By far the most common (and likely also the most simple / straightforward) implementation is to expand exactly one node in the Expansion Phase; specifically, the node corresponding to the very first state selected (semi-)randomly by the Play-Out Phase. This is also pretty much the bare minimum you have to do if you want any form of tree growing at all (which you do).
Other variants are possible too, but are much less common. The variant you suggest in the question is to expand all the children of the final node encountered during the Selection Phase, and run a Play-Out for all of them. I am not familiar with any literature on such a strategy really, never tried that myself. Intuitively, I would expect it to perform very similarly, perhaps slightly worse. Essentially what this would do is that it moves the "behaviour" of the search algorithm slightly more towards Breadth-First Search behaviour, rather than Best-First search behaviour. You spend a bit less of your computation time in the Selection Phase, because every Selection Phase is followed up by for example 6 (or whatever branching factor you have) Play-Outs instead of just a single one. On average I'd expect this to be slightly worse, because the Selection Phase is the primary source of the "Best-First Search" behaviour of the algorithm. I certainly don't expect a change like this to cause a large difference in performance though, if any. It will also likely be domain-dependent; worse in some cases, better in other cases.
A different variant that I did once use myself is to expand every node in the complete line of play followed by the Play-Out phase. You can visualize this as a very "thin", but "deep" expansion, whereas your suggestion discussed above would be visualized as a "shallow" but "wide" expansion (and the conventional expansion strategy of a single node would be "thin" and "shallow").
For this strategy, it is much easier to clearly define the advantages and disadvantages that it has in comparison to the standard strategy. The main advantage is that you retain more information from your Play-Outs, you throw less information away. This is because the Backpropagation phase, after the Play-Out terminates, can only store information in nodes that exist. If you immediately expand the complete line of play followed in the Play-Out Phase, you can store the result (the evaluation in the terminal state) in all of those nodes. If you don't expand the complete Play-Out (e.g. only expand the very first node), you'll have to "skip" all of those nodes which you didn't expand yet (they don't exist), and you can't store results in there yet.
The main disadvantage of this approach is that it requires more memory, the tree grows a lot more quickly.
I would personally recommend this approach if you have very strict limitations on computation time, if you expect to be able to only run very few iterations of the MCTS algorithm. For example, I personally used this in my General Video Game AI agent; this is a real-time game where you have to make decisions every ~40 milliseconds. In such a low amount of time, you cannot run many MCTS simulations. This means that:
- You do not expect to run out of memory, even if you grow your tree very quickly, so the increased memory requirements become a non-issue.

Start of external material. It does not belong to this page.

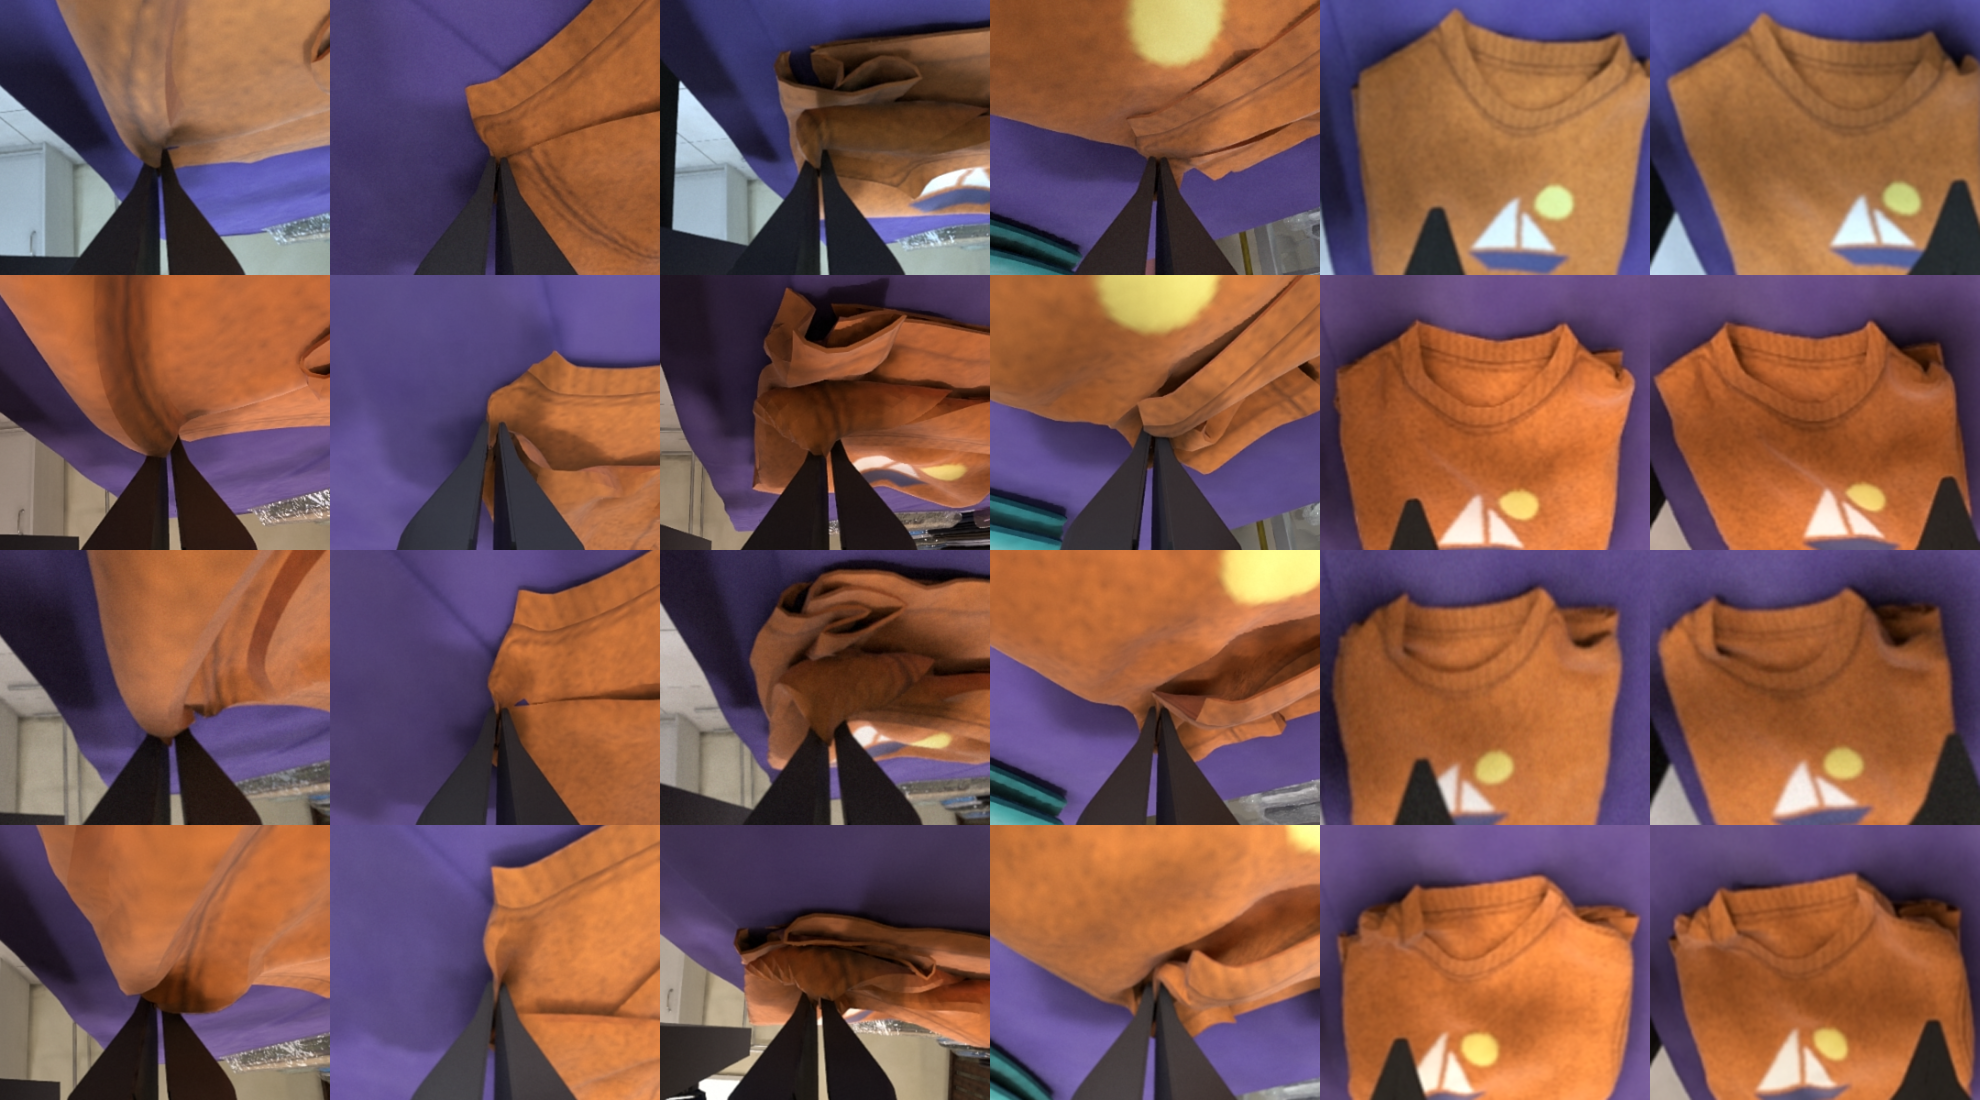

- Due to the low expected number of iterations, it is extremely important to retain as much information as possible, not throw any information away. If we can't run many simulations, we want to make sure to squeeze every little bit of information we can out of each of them.
For contrast, if you're developing an agent to play a board game, and it has in the order of multiple minutes of thinking time per turn, the standard approach of only expanding a single node per Expansion Phase becomes a lot more appealing. If you're capable of running tens of thousands of iterations or more, it really doesn't hurt if you "forget" about a little bit of information deep down in the tree. The risk of running out of memory also becomes a lot more serious if you're running many iterations, so you don't want to grow the tree too quickly.